DARKE COUNTY — Despite last week’s wet weather, Ohio farmers remain on track to get their planting done, according to a U.S. Department of Agriculture report.
Cheryl Turner, Ohio state statistician with the USDA’s National Agricultural Statistics Service, said there were 3.5 days suitable for fieldwork in Ohio during the week ending May 20.
The report says wet conditions were ideal for plant emergence. Oat planting is near completion and corn planting is not far behind. Soybean planting is only halfway complete across the state. Some hay cutting was done this week along with other field activities, including spreading manure, applying herbicides and tilling.
Overall, the report said crops are in good conditionwith this season’s corn, oats, soybeans and winter wheat ahead of, or remaining close to, the five-year average.
Darke County farmers have exceeded this year’s state averages, according to Ohio State University’s Darke County Agriculture Extension Educator Sam Custer.

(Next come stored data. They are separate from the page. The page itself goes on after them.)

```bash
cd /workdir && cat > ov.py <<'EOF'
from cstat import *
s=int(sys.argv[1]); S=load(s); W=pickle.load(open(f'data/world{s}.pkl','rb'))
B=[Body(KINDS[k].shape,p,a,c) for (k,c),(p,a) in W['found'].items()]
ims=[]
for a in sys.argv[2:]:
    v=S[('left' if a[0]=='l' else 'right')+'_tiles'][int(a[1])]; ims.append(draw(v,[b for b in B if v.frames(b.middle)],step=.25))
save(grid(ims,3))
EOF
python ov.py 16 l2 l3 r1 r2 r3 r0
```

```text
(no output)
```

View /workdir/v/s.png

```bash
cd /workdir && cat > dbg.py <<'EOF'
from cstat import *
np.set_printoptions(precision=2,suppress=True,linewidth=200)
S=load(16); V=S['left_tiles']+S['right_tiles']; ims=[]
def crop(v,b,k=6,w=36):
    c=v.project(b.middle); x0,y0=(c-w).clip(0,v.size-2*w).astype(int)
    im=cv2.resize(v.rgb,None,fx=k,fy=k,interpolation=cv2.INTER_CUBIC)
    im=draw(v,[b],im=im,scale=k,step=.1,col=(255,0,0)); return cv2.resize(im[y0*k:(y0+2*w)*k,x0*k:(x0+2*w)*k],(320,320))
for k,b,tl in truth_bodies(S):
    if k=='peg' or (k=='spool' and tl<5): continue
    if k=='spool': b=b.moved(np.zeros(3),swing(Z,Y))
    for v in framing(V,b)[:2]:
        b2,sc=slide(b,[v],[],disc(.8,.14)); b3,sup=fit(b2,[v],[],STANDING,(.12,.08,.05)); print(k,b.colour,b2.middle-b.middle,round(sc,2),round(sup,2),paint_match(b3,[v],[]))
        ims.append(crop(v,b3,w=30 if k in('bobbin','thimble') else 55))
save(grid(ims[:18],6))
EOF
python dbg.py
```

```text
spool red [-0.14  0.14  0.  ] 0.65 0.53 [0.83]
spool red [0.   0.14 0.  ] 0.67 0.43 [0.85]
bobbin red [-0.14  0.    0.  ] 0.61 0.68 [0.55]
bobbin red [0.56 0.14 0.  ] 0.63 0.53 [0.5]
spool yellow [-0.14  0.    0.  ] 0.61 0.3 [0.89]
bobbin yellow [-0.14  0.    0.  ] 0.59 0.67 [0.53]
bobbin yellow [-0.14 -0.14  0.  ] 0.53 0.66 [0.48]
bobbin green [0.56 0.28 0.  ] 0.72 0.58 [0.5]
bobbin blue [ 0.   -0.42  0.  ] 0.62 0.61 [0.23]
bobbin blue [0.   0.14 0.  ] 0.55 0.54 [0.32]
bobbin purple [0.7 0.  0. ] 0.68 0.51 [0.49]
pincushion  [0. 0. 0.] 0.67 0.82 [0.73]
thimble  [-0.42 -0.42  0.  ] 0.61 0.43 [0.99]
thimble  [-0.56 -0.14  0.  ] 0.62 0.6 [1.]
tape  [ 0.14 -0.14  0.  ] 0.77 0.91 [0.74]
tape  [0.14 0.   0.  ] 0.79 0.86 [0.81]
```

“We are 99 percent planted for corn and 90 percent planted for soybeans,” he said. “Corn is 90 percent emerged and soybeans 80 percent emerged. Winter wheat is 100 percent headed with most flowering now.”
In late April and early May of 2017, Darke County growers were hindered by lower-than-normal temperatures and exceedingly wet conditions, causing some farmers to replant their crops.
This year, however, Custer said local farmers are ahead of where they were at this time in 2017.
“Last year was not good. I would say that we are slightly above the five-year average,” he said.